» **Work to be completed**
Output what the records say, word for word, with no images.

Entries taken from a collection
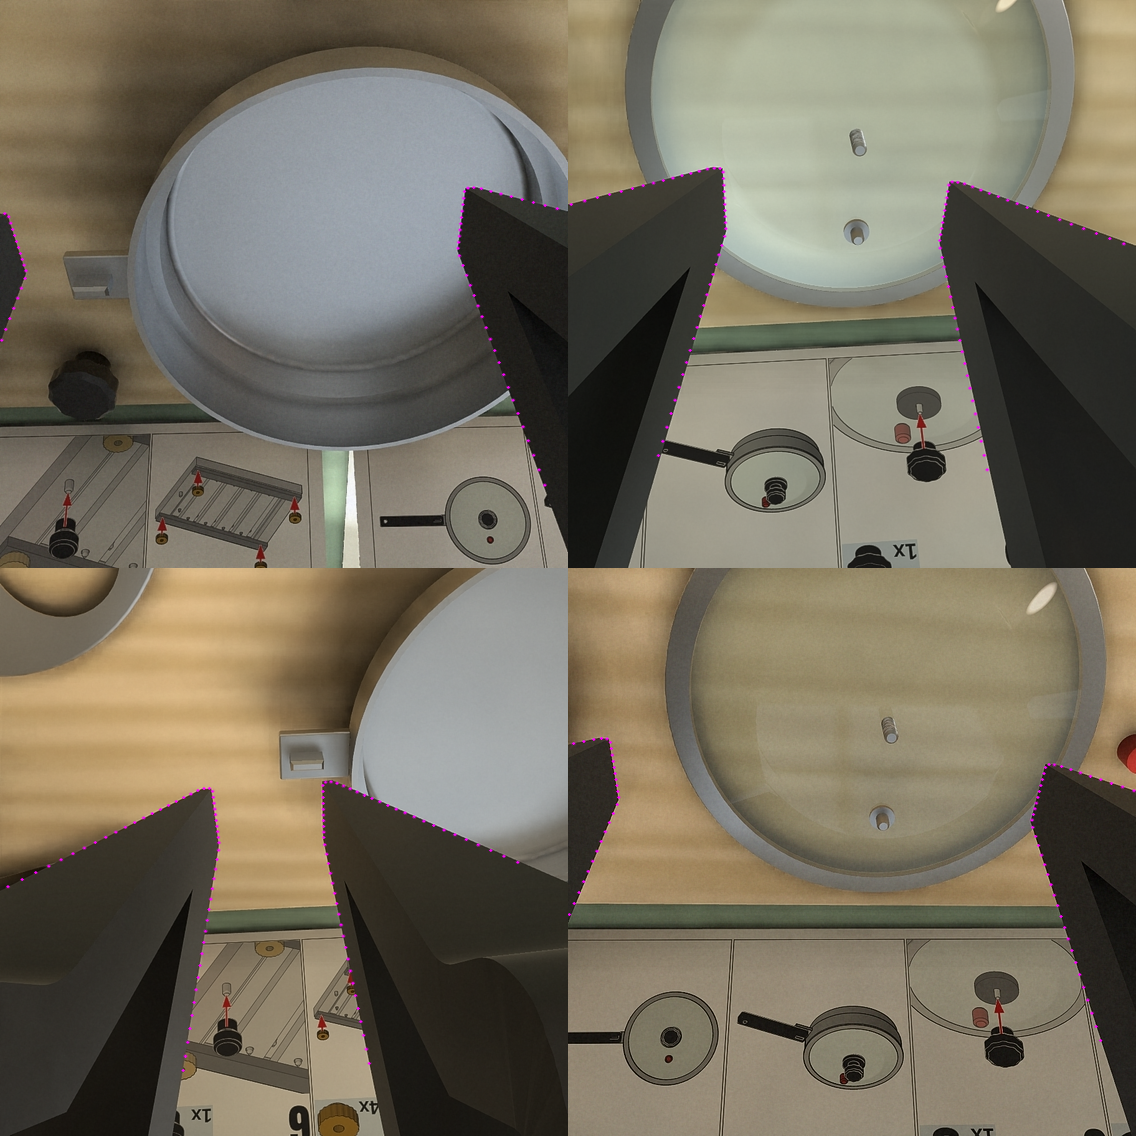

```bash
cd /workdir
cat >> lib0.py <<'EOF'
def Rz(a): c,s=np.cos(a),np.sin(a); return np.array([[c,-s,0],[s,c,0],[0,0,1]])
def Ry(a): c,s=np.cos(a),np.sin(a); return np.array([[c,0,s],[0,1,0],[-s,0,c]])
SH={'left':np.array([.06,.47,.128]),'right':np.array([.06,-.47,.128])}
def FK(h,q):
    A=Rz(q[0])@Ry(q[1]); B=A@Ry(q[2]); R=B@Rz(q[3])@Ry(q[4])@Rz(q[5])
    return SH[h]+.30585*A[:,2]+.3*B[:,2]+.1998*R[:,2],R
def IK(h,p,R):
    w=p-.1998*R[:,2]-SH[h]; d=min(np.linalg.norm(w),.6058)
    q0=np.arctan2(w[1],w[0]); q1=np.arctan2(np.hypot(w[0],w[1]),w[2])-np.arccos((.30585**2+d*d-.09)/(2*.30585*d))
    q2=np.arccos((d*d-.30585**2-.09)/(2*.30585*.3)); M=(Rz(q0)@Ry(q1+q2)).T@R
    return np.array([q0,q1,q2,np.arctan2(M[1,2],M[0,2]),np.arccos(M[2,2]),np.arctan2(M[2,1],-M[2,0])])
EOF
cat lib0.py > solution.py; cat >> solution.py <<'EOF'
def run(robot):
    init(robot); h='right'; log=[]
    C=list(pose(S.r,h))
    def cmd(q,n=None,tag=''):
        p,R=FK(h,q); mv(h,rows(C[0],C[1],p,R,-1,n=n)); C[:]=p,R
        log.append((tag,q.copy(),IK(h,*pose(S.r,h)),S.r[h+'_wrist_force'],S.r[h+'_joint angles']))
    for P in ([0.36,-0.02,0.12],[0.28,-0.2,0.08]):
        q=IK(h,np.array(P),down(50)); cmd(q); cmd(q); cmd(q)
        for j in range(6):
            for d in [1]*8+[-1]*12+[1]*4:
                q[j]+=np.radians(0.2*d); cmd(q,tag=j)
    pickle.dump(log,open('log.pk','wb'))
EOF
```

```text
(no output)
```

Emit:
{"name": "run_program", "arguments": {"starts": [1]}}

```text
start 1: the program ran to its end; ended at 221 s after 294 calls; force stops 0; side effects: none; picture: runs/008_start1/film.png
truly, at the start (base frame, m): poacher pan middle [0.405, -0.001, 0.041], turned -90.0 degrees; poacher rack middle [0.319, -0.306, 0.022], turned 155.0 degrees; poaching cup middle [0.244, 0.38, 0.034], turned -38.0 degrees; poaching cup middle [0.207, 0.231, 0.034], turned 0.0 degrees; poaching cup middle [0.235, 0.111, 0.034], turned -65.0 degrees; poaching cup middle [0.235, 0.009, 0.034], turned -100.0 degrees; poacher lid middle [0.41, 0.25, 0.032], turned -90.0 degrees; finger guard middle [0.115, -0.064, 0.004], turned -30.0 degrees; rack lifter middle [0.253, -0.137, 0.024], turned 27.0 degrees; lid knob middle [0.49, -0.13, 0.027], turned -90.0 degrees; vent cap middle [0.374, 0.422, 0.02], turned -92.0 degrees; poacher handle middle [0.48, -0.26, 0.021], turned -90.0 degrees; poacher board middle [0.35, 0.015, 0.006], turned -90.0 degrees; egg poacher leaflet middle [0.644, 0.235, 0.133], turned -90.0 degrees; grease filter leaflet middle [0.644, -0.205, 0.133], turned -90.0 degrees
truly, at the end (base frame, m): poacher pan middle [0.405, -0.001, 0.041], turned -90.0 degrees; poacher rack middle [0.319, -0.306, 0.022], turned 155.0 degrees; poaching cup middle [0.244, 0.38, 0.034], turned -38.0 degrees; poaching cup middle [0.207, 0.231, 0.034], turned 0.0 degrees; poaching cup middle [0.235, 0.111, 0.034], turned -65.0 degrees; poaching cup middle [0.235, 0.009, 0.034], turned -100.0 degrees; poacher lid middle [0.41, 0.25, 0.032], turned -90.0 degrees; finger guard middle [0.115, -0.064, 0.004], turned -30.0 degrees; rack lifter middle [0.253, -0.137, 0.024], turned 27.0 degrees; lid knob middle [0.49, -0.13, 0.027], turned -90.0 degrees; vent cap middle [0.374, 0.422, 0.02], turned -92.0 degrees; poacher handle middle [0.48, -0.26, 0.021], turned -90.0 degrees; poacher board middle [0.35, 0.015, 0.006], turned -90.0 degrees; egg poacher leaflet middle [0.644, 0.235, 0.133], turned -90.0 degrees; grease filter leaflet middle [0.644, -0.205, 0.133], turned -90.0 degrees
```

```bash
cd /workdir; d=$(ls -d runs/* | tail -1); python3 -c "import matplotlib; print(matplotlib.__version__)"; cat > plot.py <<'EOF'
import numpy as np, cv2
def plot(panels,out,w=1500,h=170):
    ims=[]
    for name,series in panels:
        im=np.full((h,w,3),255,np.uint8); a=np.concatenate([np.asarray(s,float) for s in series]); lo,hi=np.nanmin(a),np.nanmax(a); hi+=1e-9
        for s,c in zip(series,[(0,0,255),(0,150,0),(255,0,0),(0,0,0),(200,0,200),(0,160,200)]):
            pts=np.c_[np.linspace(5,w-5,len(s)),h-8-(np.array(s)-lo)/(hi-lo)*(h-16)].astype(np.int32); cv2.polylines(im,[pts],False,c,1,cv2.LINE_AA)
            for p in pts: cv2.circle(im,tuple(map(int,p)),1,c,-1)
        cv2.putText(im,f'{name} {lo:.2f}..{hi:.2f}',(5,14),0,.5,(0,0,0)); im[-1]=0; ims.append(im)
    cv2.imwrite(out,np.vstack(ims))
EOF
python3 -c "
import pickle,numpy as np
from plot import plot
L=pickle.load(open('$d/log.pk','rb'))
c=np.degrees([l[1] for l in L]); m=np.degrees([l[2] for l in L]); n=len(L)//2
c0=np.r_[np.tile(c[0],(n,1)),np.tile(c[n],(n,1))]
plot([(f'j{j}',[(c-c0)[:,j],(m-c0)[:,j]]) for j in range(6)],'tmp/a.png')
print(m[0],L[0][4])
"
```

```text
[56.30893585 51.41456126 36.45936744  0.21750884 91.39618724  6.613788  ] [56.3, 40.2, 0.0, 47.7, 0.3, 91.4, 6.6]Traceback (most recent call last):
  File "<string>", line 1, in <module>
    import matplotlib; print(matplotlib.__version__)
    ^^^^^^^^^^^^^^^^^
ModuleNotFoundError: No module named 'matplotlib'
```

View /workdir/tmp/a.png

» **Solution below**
```bash
cd /workdir
cat >> lib0.py <<'EOF'
def Rz(a): c,s=np.cos(a),np.sin(a); return np.array([[c,-s,0],[s,c,0],[0,0,1]])
def Ry(a): c,s=np.cos(a),np.sin(a); return np.array([[c,0,s],[0,1,0],[-s,0,c]])
SH={'left':np.array([.06,.47,.128]),'right':np.array([.06,-.47,.128])}
def FK(h,q):
    A=Rz(q[0])@Ry(q[1]); B=A@Ry(q[2]); R=B@Rz(q[3])@Ry(q[4])@Rz(q[5])
    return SH[h]+.30585*A[:,2]+.3*B[:,2]+.1998*R[:,2],R
def IK(h,p,R):
    w=p-.1998*R[:,2]-SH[h]; d=min(np.linalg.norm(w),.6058)
    q0=np.arctan2(w[1],w[0]); q1=np.arctan2(np.hypot(w[0],w[1]),w[2])-np.arccos((.30585**2+d*d-.09)/(2*.30585*d))
    q2=np.arccos((d*d-.30585**2-.09)/(2*.30585*.3)); M=(Rz(q0)@Ry(q1+q2)).T@R
    return np.array([q0,q1,q2,np.arctan2(M[1,2],M[0,2]),np.arccos(M[2,2]),np.arctan2(M[2,1],-M[2,0])])
EOF
cat lib0.py > solution.py; cat >> solution.py <<'EOF'
def run(robot):
    init(robot); h='right'; log=[]
    C=list(pose(S.r,h))
    def cmd(q,n=None,tag=''):
        p,R=FK(h,q); mv(h,rows(C[0],C[1],p,R,-1,n=n)); C[:]=p,R
        log.append((tag,q.copy(),IK(h,*pose(S.r,h)),S.r[h+'_wrist_force'],S.r[h+'_joint angles']))
    for P in ([0.36,-0.02,0.12],[0.28,-0.2,0.08]):
        q=IK(h,np.array(P),down(50)); cmd(q); cmd(q); cmd(q)
        for j in range(6):
            for d in [1]*8+[-1]*12+[1]*4:
                q[j]+=np.radians(0.2*d); cmd(q,tag=j)
    pickle.dump(log,open('log.pk','wb'))
EOF
```

```text
(no output)
```

Emit:
{"name": "run_program", "arguments": {"starts": [1]}}

```text
start 1: the program ran to its end; ended at 221 s after 294 calls; force stops 0; side effects: none; picture: runs/008_start1/film.png
truly, at the start (base frame, m): poacher pan middle [0.405, -0.001, 0.041], turned -90.0 degrees; poacher rack middle [0.319, -0.306, 0.022], turned 155.0 degrees; poaching cup middle [0.244, 0.38, 0.034], turned -38.0 degrees; poaching cup middle [0.207, 0.231, 0.034], turned 0.0 degrees; poaching cup middle [0.235, 0.111, 0.034], turned -65.0 degrees; poaching cup middle [0.235, 0.009, 0.034], turned -100.0 degrees; poacher lid middle [0.41, 0.25, 0.032], turned -90.0 degrees; finger guard middle [0.115, -0.064, 0.004], turned -30.0 degrees; rack lifter middle [0.253, -0.137, 0.024], turned 27.0 degrees; lid knob middle [0.49, -0.13, 0.027], turned -90.0 degrees; vent cap middle [0.374, 0.422, 0.02], turned -92.0 degrees; poacher handle middle [0.48, -0.26, 0.021], turned -90.0 degrees; poacher board middle [0.35, 0.015, 0.006], turned -90.0 degrees; egg poacher leaflet middle [0.644, 0.235, 0.133], turned -90.0 degrees; grease filter leaflet middle [0.644, -0.205, 0.133], turned -90.0 degrees
truly, at the end (base frame, m): poacher pan middle [0.405, -0.001, 0.041], turned -90.0 degrees; poacher rack middle [0.319, -0.306, 0.022], turned 155.0 degrees; poaching cup middle [0.244, 0.38, 0.034], turned -38.0 degrees; poaching cup middle [0.207, 0.231, 0.034], turned 0.0 degrees; poaching cup middle [0.235, 0.111, 0.034], turned -65.0 degrees; poaching cup middle [0.235, 0.009, 0.034], turned -100.0 degrees; poacher lid middle [0.41, 0.25, 0.032], turned -90.0 degrees; finger guard middle [0.115, -0.064, 0.004], turned -30.0 degrees; rack lifter middle [0.253, -0.137, 0.024], turned 27.0 degrees; lid knob middle [0.49, -0.13, 0.027], turned -90.0 degrees; vent cap middle [0.374, 0.422, 0.02], turned -92.0 degrees; poacher handle middle [0.48, -0.26, 0.021], turned -90.0 degrees; poacher board middle [0.35, 0.015, 0.006], turned -90.0 degrees; egg poacher leaflet middle [0.644, 0.235, 0.133], turned -90.0 degrees; grease filter leaflet middle [0.644, -0.205, 0.133], turned -90.0 degrees
```

```bash
cd /workdir; d=$(ls -d runs/* | tail -1); python3 -c "import matplotlib; print(matplotlib.__version__)"; cat > plot.py <<'EOF'
import numpy as np, cv2
def plot(panels,out,w=1500,h=170):
    ims=[]
    for name,series in panels:
        im=np.full((h,w,3),255,np.uint8); a=np.concatenate([np.asarray(s,float) for s in series]); lo,hi=np.nanmin(a),np.nanmax(a); hi+=1e-9
        for s,c in zip(series,[(0,0,255),(0,150,0),(255,0,0),(0,0,0),(200,0,200),(0,160,200)]):
            pts=np.c_[np.linspace(5,w-5,len(s)),h-8-(np.array(s)-lo)/(hi-lo)*(h-16)].astype(np.int32); cv2.polylines(im,[pts],False,c,1,cv2.LINE_AA)
            for p in pts: cv2.circle(im,tuple(map(int,p)),1,c,-1)
        cv2.putText(im,f'{name} {lo:.2f}..{hi:.2f}',(5,14),0,.5,(0,0,0)); im[-1]=0; ims.append(im)
    cv2.imwrite(out,np.vstack(ims))
EOF
python3 -c "
import pickle,numpy as np
from plot import plot
L=pickle.load(open('$d/log.pk','rb'))
c=np.degrees([l[1] for l in L]); m=np.degrees([l[2] for l in L]); n=len(L)//2
c0=np.r_[np.tile(c[0],(n,1)),np.tile(c[n],(n,1))]
plot([(f'j{j}',[(c-c0)[:,j],(m-c0)[:,j]]) for j in range(6)],'tmp/a.png')
print(m[0],L[0][4])
"
```

```text
[56.30893585 51.41456126 36.45936744  0.21750884 91.39618724  6.613788  ] [56.3, 40.2, 0.0, 47.7, 0.3, 91.4, 6.6]Traceback (most recent call last):
  File "<string>", line 1, in <module>
    import matplotlib; print(matplotlib.__version__)
    ^^^^^^^^^^^^^^^^^
ModuleNotFoundError: No module named 'matplotlib'
```

View /workdir/tmp/a.png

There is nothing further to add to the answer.